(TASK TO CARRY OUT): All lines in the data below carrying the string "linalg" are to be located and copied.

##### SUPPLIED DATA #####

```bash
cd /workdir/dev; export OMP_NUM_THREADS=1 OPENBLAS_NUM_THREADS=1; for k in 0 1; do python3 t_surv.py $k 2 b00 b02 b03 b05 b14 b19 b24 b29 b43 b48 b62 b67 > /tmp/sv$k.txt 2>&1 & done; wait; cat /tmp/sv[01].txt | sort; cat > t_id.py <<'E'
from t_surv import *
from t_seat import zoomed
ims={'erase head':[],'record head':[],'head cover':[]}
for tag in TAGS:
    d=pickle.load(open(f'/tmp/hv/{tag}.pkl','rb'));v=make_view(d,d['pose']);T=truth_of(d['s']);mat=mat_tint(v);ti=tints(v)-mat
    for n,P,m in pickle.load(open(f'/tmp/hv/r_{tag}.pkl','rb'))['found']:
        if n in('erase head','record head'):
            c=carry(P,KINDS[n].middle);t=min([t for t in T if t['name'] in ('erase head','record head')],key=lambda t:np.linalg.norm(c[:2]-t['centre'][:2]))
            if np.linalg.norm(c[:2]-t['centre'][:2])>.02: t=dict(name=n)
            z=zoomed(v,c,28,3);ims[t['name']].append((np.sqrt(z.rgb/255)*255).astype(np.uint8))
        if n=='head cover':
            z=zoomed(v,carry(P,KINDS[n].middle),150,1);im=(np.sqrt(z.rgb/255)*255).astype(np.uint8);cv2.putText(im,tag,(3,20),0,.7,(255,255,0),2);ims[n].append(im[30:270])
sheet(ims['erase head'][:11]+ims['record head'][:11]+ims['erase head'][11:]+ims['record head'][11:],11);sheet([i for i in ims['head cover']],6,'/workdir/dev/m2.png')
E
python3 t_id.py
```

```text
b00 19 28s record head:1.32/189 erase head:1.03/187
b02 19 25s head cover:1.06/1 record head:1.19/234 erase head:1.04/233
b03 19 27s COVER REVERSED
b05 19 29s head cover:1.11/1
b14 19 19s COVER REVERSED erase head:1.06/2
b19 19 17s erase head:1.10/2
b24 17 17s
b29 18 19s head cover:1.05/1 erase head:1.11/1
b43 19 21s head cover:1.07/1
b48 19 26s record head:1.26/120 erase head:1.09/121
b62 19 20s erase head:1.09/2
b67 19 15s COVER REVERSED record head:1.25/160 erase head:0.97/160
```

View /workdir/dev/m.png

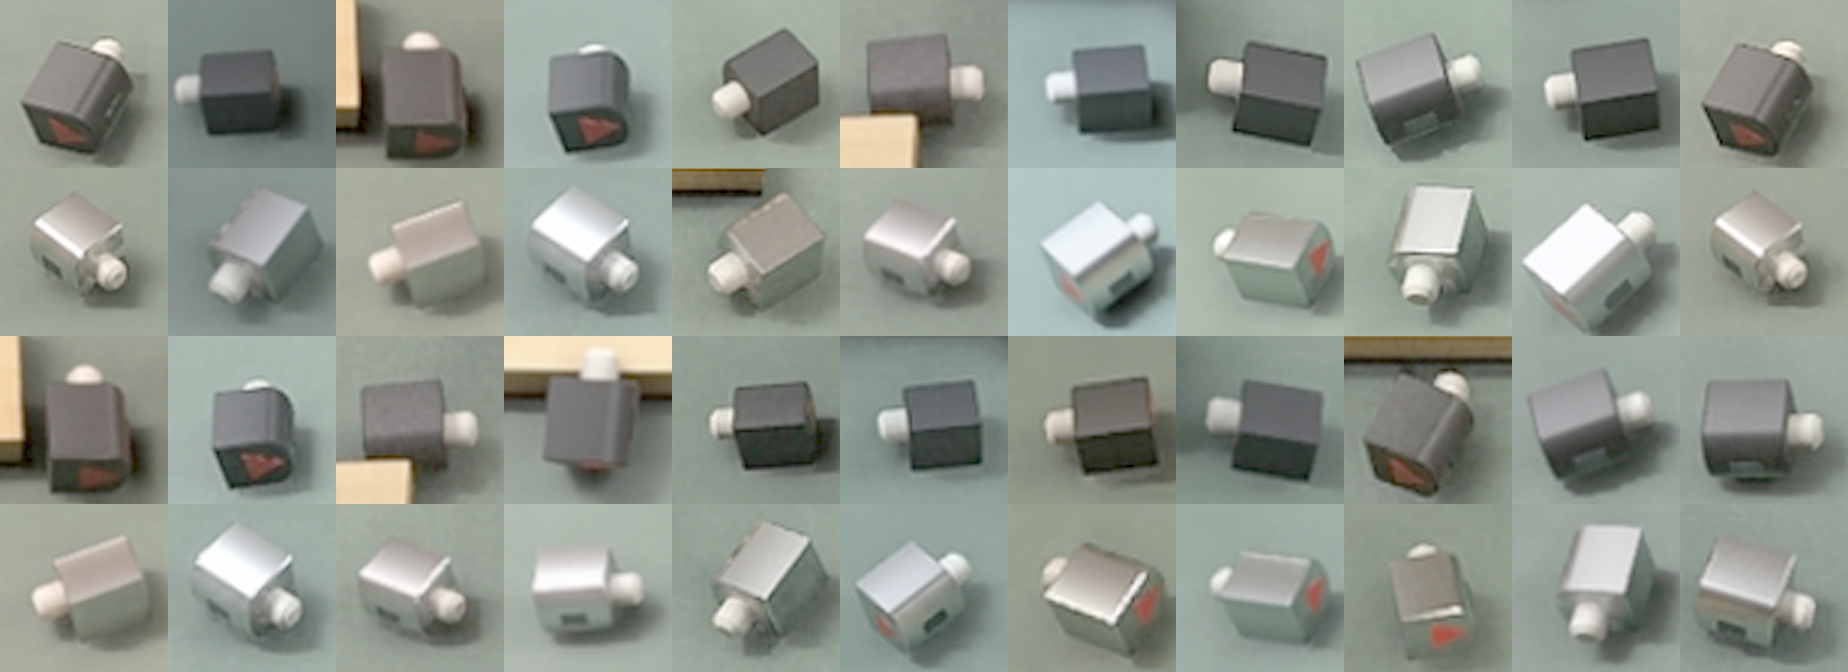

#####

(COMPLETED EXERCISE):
            c=carry(P,KINDS[n].middle);t=min([t for t in T if t['name'] in ('erase head','record head')],key=lambda t:np.linalg.norm(c[:2]-t['centre'][:2]))
            if np.linalg.norm(c[:2]-t['centre'][:2])>.02: t=dict(name=n)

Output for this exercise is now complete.